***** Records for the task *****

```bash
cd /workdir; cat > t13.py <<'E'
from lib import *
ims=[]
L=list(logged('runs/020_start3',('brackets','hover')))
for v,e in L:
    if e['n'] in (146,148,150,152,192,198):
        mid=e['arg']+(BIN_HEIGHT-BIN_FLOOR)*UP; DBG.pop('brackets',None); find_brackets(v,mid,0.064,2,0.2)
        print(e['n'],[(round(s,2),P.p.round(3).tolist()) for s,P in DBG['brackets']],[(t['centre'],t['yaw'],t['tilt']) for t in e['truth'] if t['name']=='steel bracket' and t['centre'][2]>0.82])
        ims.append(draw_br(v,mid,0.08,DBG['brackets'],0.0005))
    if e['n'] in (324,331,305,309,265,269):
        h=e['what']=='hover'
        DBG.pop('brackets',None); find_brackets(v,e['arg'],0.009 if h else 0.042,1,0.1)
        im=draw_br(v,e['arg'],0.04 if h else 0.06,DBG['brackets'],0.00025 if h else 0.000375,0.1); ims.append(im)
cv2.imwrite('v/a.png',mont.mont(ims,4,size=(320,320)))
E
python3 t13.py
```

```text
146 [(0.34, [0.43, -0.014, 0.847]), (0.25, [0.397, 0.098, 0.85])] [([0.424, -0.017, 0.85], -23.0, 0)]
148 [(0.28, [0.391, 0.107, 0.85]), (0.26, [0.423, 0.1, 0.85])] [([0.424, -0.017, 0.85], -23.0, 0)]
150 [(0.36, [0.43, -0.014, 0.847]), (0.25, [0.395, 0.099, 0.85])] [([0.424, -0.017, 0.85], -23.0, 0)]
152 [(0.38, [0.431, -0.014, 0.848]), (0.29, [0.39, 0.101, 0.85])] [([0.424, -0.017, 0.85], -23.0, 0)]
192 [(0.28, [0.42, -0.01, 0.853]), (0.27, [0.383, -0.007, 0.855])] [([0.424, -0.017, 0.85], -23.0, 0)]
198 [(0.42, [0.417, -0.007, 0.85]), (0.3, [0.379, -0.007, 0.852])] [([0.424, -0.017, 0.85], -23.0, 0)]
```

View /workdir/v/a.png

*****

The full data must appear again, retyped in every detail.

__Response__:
```bash
cd /workdir; cat > t13.py <<'E'
from lib import *
ims=[]
L=list(logged('runs/020_start3',('brackets','hover')))
for v,e in L:
    if e['n'] in (146,148,150,152,192,198):
        mid=e['arg']+(BIN_HEIGHT-BIN_FLOOR)*UP; DBG.pop('brackets',None); find_brackets(v,mid,0.064,2,0.2)
        print(e['n'],[(round(s,2),P.p.round(3).tolist()) for s,P in DBG['brackets']],[(t['centre'],t['yaw'],t['tilt']) for t in e['truth'] if t['name']=='steel bracket' and t['centre'][2]>0.82])
        ims.append(draw_br(v,mid,0.08,DBG['brackets'],0.0005))
    if e['n'] in (324,331,305,309,265,269):
        h=e['what']=='hover'
        DBG.pop('brackets',None); find_brackets(v,e['arg'],0.009 if h else 0.042,1,0.1)
        im=draw_br(v,e['arg'],0.04 if h else 0.06,DBG['brackets'],0.00025 if h else 0.000375,0.1); ims.append(im)
cv2.imwrite('v/a.png',mont.mont(ims,4,size=(320,320)))
E
python3 t13.py
```

```text
146 [(0.34, [0.43, -0.014, 0.847]), (0.25, [0.397, 0.098, 0.85])] [([0.424, -0.017, 0.85], -23.0, 0)]
148 [(0.28, [0.391, 0.107, 0.85]), (0.26, [0.423, 0.1, 0.85])] [([0.424, -0.017, 0.85], -23.0, 0)]
150 [(0.36, [0.43, -0.014, 0.847]), (0.25, [0.395, 0.099, 0.85])] [([0.424, -0.017, 0.85], -23.0, 0)]
152 [(0.38, [0.431, -0.014, 0.848]), (0.29, [0.39, 0.101, 0.85])] [([0.424, -0.017, 0.85], -23.0, 0)]
192 [(0.28, [0.42, -0.01, 0.853]), (0.27, [0.383, -0.007, 0.855])] [([0.424, -0.017, 0.85], -23.0, 0)]
198 [(0.42, [0.417, -0.007, 0.85]), (0.3, [0.379, -0.007, 0.852])] [([0.424, -0.017, 0.85], -23.0, 0)]
```

View /workdir/v/a.png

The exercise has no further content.